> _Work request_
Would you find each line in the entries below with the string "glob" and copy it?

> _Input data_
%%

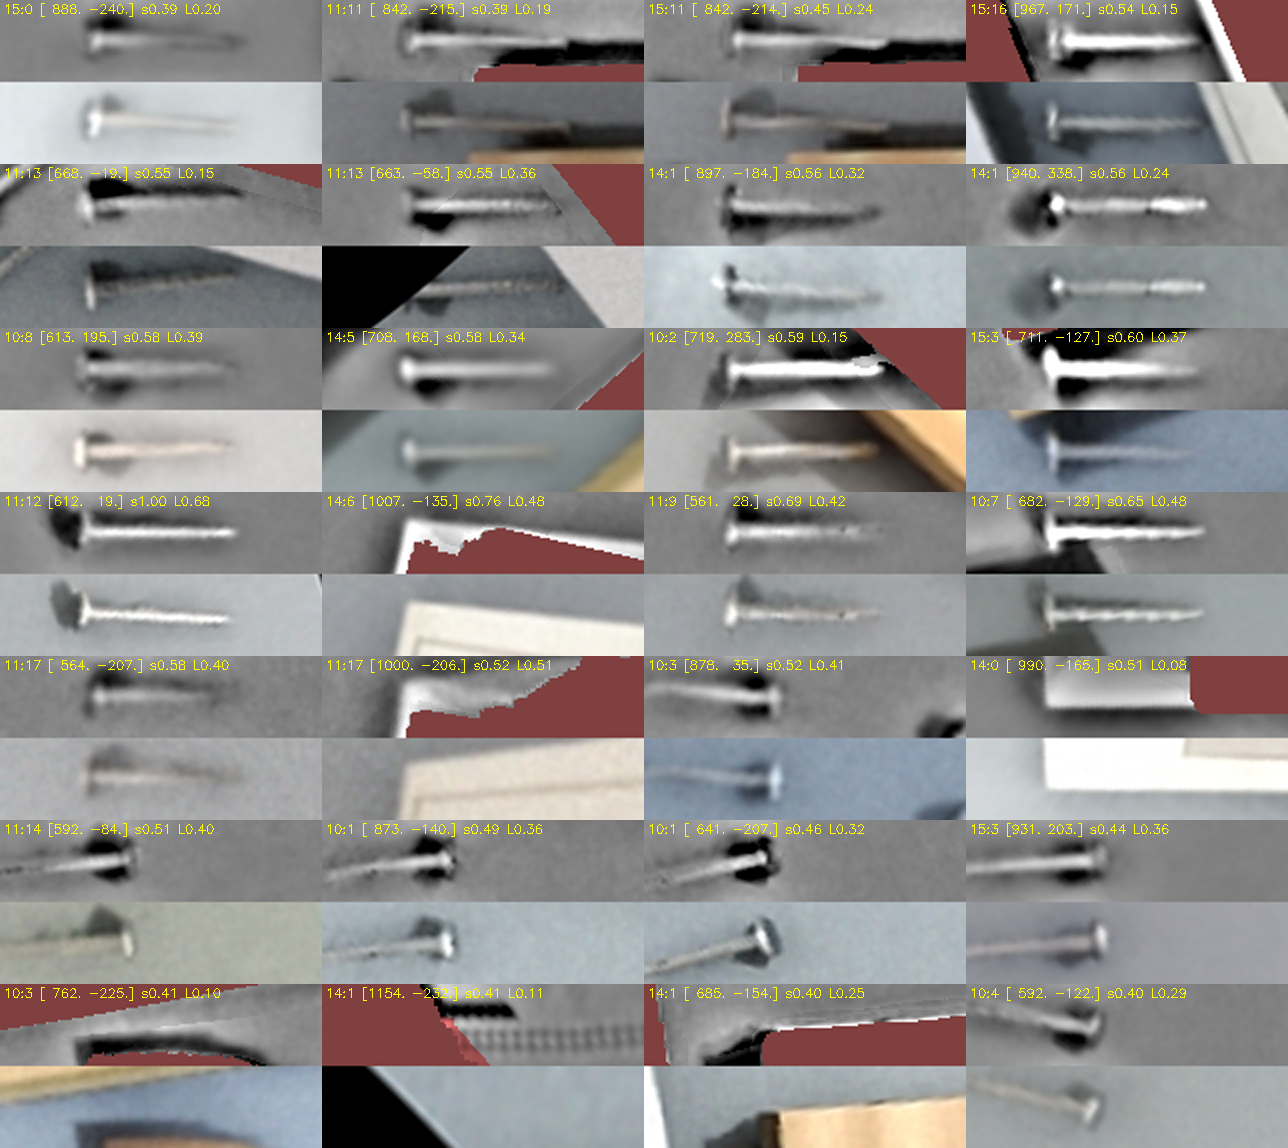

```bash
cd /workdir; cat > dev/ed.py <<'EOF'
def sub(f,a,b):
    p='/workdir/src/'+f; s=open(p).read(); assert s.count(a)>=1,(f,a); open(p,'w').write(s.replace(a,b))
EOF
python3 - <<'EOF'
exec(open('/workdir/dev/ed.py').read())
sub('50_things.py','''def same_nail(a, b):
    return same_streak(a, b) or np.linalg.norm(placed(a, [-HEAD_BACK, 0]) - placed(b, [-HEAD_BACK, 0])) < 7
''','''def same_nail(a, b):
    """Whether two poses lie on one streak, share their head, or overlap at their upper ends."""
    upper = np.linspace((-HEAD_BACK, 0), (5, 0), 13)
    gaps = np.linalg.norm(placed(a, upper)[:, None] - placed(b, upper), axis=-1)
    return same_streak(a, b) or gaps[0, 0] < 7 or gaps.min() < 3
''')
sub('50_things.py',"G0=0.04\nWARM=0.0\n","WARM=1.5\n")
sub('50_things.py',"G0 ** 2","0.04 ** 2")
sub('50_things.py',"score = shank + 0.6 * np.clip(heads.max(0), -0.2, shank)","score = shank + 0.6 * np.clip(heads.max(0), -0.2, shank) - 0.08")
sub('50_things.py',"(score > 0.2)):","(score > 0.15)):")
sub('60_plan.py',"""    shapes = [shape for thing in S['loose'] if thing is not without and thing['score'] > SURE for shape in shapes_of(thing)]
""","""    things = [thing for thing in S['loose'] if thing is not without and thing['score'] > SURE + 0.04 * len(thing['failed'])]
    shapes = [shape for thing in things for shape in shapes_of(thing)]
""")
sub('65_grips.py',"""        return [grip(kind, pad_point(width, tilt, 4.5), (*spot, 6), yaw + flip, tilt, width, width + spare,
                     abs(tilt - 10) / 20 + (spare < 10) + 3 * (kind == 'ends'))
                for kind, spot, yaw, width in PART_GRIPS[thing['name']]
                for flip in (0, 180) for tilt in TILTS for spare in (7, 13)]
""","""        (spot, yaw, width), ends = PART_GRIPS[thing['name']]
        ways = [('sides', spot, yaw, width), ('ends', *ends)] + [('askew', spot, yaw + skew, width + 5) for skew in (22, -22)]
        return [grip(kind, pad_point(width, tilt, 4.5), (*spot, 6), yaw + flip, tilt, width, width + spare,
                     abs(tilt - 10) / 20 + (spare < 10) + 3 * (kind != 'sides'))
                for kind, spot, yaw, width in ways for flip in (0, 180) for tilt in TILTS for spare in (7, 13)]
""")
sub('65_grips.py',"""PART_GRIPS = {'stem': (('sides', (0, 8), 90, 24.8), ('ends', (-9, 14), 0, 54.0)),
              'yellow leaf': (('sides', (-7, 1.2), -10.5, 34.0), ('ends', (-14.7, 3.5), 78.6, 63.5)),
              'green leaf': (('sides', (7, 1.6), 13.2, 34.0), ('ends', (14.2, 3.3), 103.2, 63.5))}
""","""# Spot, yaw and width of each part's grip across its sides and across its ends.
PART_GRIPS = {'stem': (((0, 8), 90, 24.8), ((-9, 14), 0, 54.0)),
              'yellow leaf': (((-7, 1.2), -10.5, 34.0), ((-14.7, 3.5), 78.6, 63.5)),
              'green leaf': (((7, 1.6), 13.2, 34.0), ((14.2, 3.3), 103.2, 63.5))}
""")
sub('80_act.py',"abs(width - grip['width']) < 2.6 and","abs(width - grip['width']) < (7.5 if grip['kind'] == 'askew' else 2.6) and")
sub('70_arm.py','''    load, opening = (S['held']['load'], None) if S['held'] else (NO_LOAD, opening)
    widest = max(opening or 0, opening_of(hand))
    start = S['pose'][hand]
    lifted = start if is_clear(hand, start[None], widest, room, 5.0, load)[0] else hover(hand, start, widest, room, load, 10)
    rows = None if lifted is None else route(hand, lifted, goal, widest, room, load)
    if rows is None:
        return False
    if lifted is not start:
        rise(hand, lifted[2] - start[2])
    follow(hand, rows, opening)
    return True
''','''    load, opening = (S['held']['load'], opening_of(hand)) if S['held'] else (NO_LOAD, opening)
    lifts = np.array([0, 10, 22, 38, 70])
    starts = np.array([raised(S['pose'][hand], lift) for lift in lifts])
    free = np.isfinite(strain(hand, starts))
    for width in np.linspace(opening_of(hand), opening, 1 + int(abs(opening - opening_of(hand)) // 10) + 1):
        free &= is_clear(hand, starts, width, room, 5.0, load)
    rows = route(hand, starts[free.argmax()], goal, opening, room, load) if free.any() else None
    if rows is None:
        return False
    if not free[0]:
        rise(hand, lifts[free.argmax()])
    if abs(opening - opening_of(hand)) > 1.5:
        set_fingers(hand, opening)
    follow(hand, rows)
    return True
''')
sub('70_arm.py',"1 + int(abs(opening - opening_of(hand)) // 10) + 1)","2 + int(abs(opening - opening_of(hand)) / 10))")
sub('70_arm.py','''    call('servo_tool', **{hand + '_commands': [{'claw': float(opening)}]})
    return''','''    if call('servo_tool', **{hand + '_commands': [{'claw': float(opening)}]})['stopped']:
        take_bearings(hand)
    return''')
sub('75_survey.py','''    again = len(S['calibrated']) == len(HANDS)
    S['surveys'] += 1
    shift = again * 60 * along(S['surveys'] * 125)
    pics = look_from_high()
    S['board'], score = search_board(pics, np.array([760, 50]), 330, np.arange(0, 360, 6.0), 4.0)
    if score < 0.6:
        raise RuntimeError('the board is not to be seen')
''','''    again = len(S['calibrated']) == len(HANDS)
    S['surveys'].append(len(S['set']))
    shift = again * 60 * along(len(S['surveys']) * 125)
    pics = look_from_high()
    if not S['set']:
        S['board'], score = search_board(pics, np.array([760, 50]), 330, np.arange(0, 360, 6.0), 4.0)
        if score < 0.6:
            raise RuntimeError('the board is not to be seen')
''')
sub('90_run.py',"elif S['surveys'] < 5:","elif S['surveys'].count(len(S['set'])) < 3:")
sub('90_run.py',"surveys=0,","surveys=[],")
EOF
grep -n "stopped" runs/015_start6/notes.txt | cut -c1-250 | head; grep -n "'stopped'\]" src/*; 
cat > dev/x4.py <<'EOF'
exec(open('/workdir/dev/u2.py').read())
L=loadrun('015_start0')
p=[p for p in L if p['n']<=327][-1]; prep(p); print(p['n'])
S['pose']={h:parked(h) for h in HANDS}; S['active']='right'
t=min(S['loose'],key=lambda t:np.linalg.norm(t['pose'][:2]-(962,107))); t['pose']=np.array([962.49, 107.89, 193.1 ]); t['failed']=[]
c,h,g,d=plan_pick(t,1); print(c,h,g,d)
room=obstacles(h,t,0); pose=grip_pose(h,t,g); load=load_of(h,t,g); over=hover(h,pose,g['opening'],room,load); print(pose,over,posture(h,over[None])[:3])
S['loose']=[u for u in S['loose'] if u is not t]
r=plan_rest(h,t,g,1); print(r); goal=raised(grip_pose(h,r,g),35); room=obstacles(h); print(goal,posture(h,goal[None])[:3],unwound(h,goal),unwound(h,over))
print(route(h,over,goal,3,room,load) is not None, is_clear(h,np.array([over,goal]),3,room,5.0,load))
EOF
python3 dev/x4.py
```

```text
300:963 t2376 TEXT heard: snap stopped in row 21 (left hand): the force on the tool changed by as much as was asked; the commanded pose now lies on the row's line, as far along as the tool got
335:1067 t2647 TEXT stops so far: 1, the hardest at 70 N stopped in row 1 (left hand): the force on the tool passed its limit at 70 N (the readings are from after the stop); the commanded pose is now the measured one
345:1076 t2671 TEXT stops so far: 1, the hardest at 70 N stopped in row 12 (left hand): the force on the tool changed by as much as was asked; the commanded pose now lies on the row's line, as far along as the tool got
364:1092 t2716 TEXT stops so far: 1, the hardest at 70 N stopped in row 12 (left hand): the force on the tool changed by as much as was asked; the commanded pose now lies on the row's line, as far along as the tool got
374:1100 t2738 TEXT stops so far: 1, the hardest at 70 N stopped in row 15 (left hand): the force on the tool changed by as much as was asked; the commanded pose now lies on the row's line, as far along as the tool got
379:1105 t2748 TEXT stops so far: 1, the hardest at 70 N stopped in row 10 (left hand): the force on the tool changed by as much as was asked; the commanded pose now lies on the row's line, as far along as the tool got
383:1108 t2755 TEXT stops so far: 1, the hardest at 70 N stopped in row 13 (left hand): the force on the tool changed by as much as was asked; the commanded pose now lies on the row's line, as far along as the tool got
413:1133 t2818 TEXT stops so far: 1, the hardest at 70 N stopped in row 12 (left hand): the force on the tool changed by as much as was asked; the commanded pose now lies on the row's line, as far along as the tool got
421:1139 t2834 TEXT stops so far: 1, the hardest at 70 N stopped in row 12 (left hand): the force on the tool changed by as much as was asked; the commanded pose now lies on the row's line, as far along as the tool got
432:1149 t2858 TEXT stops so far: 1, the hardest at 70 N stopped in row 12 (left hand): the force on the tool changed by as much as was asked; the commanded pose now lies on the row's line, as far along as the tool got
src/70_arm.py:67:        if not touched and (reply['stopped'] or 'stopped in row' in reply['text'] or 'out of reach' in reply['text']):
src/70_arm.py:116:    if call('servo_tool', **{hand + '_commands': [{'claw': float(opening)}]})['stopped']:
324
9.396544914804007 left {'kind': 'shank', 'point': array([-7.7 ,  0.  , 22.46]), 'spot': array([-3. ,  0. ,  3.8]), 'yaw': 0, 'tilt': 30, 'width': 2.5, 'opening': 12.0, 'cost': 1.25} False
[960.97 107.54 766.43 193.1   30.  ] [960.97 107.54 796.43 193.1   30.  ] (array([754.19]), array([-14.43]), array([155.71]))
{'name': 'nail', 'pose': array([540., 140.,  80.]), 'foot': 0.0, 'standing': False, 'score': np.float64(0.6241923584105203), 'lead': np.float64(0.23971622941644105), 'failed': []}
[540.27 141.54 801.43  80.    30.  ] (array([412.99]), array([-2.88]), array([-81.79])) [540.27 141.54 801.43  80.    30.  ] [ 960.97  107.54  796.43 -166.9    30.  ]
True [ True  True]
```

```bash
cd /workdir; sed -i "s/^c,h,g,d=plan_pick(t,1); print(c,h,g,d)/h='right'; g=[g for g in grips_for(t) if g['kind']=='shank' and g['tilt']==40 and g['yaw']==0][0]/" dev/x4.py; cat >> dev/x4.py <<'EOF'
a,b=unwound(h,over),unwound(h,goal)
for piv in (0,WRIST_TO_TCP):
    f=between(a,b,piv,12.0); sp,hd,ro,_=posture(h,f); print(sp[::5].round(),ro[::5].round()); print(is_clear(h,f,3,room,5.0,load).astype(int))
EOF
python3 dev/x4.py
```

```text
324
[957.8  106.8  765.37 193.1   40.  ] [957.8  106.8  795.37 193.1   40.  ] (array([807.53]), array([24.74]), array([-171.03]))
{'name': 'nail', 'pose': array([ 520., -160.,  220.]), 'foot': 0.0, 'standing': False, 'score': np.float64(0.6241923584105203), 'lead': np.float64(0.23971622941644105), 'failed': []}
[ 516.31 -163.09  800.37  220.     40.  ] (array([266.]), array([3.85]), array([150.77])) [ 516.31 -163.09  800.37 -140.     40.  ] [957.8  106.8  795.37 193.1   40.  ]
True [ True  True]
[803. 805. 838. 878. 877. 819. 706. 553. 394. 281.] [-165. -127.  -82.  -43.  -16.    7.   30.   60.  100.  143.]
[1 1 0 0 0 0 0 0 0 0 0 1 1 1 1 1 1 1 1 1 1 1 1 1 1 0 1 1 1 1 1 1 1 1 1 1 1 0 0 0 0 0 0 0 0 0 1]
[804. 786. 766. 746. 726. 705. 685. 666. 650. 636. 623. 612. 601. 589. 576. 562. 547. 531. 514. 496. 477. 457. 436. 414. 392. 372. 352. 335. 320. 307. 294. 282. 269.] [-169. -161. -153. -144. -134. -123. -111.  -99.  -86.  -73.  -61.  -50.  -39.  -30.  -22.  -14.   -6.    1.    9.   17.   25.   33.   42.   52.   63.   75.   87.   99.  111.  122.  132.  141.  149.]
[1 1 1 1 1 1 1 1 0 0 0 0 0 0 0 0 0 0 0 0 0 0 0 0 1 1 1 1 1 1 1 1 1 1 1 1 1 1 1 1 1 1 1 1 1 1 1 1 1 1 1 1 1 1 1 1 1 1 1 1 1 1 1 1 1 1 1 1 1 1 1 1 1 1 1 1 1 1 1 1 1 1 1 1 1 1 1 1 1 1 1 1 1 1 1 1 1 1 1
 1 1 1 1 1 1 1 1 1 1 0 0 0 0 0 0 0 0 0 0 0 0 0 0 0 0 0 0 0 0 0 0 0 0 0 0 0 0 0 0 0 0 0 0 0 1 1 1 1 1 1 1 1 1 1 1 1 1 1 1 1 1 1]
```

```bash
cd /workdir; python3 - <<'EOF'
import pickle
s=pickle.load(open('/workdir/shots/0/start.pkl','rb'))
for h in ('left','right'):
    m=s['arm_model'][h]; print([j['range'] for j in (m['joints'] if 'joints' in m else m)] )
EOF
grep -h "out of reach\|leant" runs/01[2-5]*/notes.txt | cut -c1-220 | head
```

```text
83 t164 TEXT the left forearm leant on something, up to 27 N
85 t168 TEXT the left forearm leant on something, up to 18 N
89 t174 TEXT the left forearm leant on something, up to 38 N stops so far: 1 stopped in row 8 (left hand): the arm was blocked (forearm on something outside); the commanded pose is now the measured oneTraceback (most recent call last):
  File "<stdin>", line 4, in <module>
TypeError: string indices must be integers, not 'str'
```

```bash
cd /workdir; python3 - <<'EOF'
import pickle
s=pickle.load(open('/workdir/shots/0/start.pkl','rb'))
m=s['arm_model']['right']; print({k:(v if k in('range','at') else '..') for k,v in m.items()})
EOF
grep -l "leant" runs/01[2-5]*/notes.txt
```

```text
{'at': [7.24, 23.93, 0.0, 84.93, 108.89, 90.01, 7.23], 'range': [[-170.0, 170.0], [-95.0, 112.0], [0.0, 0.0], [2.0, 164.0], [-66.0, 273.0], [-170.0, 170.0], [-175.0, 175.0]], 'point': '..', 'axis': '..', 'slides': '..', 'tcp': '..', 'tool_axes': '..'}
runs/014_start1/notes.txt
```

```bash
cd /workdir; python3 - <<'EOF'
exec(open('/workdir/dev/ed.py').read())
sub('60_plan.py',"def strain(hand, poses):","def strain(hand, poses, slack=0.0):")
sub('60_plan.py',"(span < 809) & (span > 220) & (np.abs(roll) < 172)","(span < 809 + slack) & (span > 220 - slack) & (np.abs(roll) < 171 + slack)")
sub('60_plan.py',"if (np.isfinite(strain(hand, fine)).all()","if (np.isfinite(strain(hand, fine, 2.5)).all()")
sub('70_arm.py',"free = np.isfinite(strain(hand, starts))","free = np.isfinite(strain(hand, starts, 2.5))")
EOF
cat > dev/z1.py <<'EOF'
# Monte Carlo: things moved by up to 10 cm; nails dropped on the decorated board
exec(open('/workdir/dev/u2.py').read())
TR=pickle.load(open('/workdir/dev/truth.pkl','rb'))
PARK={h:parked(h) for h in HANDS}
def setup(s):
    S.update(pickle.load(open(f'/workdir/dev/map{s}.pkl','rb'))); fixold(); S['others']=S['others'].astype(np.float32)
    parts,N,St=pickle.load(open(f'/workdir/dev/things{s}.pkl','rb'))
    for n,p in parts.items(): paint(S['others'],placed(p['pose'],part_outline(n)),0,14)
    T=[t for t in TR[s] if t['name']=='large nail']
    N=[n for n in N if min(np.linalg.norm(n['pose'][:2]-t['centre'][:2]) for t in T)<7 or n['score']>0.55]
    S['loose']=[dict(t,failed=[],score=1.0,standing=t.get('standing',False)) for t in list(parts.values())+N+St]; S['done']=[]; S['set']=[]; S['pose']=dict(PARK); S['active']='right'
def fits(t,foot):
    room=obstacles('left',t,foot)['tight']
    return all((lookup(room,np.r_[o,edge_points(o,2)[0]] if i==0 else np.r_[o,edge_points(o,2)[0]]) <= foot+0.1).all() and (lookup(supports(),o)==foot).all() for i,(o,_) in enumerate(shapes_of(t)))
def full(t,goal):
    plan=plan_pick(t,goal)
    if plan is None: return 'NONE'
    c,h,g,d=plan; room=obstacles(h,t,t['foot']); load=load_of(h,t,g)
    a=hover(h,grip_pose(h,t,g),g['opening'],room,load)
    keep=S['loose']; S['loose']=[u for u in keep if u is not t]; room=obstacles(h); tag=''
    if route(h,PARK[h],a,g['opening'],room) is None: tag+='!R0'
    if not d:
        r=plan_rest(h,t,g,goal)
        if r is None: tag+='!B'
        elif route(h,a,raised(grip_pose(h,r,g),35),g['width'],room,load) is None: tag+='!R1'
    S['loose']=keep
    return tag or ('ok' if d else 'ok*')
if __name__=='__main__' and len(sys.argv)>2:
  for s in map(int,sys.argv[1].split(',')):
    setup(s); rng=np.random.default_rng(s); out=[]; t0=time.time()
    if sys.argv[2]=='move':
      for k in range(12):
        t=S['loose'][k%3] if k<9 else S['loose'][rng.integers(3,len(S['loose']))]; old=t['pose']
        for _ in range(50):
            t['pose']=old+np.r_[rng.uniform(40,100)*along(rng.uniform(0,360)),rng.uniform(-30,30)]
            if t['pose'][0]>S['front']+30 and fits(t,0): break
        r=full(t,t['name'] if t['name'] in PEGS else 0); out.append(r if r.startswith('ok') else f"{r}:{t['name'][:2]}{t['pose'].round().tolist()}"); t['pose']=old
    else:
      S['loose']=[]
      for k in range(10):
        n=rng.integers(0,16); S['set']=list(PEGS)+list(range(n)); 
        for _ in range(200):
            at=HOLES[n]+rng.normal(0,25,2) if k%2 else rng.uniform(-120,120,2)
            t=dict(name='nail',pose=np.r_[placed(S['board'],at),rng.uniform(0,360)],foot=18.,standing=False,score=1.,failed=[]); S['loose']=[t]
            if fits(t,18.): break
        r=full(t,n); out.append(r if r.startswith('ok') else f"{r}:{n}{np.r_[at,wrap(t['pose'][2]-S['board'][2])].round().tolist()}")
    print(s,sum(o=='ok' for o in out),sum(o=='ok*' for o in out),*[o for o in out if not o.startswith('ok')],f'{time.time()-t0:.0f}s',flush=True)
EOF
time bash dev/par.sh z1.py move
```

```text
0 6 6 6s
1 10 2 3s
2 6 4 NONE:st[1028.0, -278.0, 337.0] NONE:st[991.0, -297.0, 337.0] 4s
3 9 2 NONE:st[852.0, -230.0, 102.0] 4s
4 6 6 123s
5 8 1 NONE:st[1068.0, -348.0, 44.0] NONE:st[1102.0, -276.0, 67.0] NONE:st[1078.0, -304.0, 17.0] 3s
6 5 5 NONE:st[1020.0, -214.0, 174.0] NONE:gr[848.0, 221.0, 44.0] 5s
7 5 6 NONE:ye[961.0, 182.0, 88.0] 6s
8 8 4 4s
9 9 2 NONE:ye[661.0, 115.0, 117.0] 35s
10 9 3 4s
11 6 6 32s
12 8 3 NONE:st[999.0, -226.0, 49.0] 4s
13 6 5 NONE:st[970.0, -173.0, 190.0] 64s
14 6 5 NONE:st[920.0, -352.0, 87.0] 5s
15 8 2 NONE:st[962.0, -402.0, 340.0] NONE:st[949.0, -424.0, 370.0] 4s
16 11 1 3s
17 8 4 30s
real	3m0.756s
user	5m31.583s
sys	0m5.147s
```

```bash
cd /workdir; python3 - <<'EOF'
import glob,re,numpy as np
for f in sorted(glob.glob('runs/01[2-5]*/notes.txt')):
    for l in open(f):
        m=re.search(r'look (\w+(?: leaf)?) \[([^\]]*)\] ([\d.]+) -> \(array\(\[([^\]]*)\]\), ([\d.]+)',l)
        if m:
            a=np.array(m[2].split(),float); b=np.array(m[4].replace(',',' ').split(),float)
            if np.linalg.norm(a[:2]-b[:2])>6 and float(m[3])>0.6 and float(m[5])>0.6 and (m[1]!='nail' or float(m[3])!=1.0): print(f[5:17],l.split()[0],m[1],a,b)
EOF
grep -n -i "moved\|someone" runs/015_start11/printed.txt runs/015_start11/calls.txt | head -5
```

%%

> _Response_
import glob,re,numpy as np
for f in sorted(glob.glob('runs/01[2-5]*/notes.txt')):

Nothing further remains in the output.